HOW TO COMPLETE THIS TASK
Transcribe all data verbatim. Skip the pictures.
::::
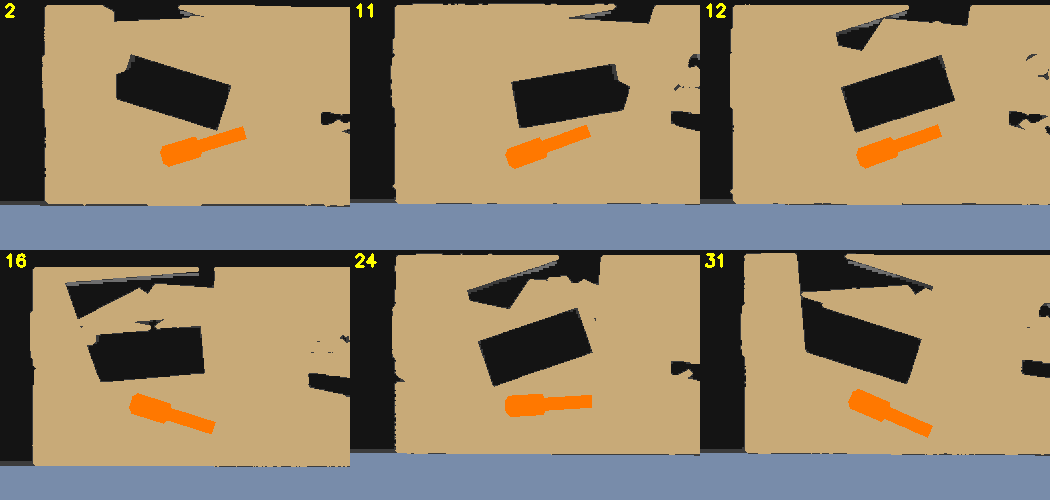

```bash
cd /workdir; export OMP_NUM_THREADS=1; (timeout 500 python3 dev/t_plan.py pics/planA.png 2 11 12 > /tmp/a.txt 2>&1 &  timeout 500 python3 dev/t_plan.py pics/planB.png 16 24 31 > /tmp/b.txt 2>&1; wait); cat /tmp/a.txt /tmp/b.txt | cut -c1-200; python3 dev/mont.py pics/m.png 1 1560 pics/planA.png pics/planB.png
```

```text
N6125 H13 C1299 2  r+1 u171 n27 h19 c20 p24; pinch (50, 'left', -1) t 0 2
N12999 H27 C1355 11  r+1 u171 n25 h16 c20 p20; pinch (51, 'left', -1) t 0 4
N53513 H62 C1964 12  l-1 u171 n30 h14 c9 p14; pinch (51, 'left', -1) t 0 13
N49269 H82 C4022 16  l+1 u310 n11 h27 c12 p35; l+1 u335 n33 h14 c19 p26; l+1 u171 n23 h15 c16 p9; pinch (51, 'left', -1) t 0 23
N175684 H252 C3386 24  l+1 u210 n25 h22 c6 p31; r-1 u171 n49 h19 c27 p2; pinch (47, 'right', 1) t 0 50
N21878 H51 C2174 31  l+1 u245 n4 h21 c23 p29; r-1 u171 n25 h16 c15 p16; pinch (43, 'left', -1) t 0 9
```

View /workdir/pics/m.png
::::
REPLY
```bash
cd /workdir; export OMP_NUM_THREADS=1; (timeout 500 python3 dev/t_plan.py pics/planA.png 2 11 12 > /tmp/a.txt 2>&1 &  timeout 500 python3 dev/t_plan.py pics/planB.png 16 24 31 > /tmp/b.txt 2>&1; wait); cat /tmp/a.txt /tmp/b.txt | cut -c1-200; python3 dev/mont.py pics/m.png 1 1560 pics/planA.png pics/planB.png
```

```text
N6125 H13 C1299 2  r+1 u171 n27 h19 c20 p24; pinch (50, 'left', -1) t 0 2
N12999 H27 C1355 11  r+1 u171 n25 h16 c20 p20; pinch (51, 'left', -1) t 0 4
N53513 H62 C1964 12  l-1 u171 n30 h14 c9 p14; pinch (51, 'left', -1) t 0 13
N49269 H82 C4022 16  l+1 u310 n11 h27 c12 p35; l+1 u335 n33 h14 c19 p26; l+1 u171 n23 h15 c16 p9; pinch (51, 'left', -1) t 0 23
N175684 H252 C3386 24  l+1 u210 n25 h22 c6 p31; r-1 u171 n49 h19 c27 p2; pinch (47, 'right', 1) t 0 50
N21878 H51 C2174 31  l+1 u245 n4 h21 c23 p29; r-1 u171 n25 h16 c15 p16; pinch (43, 'left', -1) t 0 9
```

View /workdir/pics/m.png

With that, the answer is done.